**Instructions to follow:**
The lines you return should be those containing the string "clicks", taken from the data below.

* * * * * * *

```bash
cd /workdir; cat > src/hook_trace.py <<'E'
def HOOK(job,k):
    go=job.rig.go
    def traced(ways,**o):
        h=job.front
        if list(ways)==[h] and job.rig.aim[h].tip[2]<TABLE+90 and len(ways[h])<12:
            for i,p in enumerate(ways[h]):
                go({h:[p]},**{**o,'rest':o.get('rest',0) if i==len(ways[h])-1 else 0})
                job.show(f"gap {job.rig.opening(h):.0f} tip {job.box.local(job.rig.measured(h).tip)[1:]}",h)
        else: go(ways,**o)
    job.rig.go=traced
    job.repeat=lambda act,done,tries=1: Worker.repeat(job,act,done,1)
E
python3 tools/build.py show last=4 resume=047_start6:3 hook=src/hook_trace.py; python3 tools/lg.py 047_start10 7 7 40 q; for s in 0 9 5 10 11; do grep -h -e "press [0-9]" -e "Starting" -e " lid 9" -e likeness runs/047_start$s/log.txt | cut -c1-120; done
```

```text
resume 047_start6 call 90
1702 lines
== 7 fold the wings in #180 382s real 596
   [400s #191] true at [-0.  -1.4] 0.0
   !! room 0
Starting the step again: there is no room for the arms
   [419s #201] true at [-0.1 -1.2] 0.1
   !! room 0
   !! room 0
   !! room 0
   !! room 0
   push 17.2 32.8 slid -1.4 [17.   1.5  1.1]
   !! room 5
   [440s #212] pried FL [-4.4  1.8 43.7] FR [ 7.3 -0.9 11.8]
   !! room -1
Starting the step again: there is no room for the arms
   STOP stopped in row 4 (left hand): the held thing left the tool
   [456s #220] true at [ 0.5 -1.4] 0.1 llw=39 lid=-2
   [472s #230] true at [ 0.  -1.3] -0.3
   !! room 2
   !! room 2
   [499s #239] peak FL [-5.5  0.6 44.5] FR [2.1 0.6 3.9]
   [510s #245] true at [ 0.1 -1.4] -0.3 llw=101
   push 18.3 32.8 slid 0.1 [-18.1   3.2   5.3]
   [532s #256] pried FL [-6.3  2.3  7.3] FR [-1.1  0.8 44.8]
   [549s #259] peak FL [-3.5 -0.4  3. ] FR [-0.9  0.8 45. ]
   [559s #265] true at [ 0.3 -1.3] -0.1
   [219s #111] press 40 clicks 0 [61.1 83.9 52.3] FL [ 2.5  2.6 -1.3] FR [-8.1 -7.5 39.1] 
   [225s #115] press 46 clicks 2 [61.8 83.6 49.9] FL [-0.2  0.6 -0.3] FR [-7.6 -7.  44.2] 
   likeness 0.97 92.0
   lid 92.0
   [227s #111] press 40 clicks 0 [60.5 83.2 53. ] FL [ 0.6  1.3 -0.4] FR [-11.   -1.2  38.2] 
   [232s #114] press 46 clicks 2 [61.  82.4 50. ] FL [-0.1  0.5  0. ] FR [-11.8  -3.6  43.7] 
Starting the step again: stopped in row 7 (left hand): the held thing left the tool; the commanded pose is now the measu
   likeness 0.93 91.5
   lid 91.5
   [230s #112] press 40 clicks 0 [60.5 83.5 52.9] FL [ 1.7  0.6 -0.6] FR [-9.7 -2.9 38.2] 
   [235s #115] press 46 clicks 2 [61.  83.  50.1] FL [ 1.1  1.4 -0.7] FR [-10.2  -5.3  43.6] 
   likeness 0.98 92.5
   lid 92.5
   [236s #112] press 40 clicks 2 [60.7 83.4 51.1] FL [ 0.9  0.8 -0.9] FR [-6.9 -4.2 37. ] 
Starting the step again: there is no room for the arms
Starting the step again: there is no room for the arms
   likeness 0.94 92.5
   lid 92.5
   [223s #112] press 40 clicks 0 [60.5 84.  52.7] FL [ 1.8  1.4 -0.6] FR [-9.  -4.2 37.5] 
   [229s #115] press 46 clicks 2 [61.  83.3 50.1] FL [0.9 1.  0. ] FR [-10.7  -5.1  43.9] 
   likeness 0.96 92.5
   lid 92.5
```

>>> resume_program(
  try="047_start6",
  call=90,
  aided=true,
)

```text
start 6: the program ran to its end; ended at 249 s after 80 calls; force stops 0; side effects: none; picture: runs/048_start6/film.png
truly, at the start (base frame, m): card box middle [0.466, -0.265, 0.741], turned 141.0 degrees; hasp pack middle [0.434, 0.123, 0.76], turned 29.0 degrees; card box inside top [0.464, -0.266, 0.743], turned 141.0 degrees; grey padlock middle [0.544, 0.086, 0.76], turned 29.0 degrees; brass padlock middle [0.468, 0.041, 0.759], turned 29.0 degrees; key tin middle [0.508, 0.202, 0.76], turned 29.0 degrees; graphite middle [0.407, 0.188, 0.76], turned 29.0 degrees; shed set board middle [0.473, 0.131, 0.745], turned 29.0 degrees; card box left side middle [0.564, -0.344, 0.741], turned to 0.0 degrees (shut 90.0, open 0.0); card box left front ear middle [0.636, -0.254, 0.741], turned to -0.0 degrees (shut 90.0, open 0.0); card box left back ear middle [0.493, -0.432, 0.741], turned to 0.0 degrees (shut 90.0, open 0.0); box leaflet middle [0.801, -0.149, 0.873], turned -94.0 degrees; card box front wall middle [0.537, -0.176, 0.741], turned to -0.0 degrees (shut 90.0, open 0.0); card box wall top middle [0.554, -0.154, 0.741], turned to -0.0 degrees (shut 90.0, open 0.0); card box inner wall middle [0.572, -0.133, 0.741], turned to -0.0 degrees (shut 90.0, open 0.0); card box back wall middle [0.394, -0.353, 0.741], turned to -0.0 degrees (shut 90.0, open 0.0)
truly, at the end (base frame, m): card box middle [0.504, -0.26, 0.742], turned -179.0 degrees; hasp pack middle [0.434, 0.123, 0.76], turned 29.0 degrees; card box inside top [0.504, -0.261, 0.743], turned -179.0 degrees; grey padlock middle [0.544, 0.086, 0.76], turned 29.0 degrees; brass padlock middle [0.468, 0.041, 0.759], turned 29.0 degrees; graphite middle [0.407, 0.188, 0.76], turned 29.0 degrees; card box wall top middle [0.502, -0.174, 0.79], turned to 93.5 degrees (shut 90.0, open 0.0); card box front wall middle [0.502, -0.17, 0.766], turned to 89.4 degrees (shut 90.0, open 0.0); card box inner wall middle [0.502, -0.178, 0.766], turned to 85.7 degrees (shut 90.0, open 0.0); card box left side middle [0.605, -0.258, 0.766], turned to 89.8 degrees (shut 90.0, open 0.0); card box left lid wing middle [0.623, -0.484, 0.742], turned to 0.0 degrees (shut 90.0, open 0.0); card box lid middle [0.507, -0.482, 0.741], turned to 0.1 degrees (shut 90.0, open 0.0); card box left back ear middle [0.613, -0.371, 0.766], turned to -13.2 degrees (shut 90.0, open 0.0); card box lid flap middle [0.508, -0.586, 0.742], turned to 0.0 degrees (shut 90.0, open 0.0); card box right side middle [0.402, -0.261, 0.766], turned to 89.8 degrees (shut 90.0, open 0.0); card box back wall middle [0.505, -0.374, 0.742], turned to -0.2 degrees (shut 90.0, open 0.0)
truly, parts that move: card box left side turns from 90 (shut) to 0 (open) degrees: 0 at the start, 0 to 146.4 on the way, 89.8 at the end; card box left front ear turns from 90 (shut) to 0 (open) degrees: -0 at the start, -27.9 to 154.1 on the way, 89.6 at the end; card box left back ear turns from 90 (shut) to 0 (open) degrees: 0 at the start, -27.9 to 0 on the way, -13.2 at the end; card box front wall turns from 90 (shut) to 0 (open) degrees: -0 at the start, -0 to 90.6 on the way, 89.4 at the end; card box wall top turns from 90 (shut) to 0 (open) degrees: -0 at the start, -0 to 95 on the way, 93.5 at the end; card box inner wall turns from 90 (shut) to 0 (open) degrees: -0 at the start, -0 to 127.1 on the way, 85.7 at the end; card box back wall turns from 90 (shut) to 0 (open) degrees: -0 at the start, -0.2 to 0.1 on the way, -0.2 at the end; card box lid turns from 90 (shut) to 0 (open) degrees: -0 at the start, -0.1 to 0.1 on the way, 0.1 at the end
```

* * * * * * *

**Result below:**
   [219s #111] press 40 clicks 0 [61.1 83.9 52.3] FL [ 2.5  2.6 -1.3] FR [-8.1 -7.5 39.1] 
   [225s #115] press 46 clicks 2 [61.8 83.6 49.9] FL [-0.2  0.6 -0.3] FR [-7.6 -7.  44.2] 
   [227s #111] press 40 clicks 0 [60.5 83.2 53. ] FL [ 0.6  1.3 -0.4] FR [-11.   -1.2  38.2] 
   [232s #114] press 46 clicks 2 [61.  82.4 50. ] FL [-0.1  0.5  0. ] FR [-11.8  -3.6  43.7] 
   [230s #112] press 40 clicks 0 [60.5 83.5 52.9] FL [ 1.7  0.6 -0.6] FR [-9.7 -2.9 38.2] 
   [235s #115] press 46 clicks 2 [61.  83.  50.1] FL [ 1.1  1.4 -0.7] FR [-10.2  -5.3  43.6] 
   [236s #112] press 40 clicks 2 [60.7 83.4 51.1] FL [ 0.9  0.8 -0.9] FR [-6.9 -4.2 37. ] 
   [223s #112] press 40 clicks 0 [60.5 84.  52.7] FL [ 1.8  1.4 -0.6] FR [-9.  -4.2 37.5] 
   [229s #115] press 46 clicks 2 [61.  83.3 50.1] FL [0.9 1.  0. ] FR [-10.7  -5.1  43.9] 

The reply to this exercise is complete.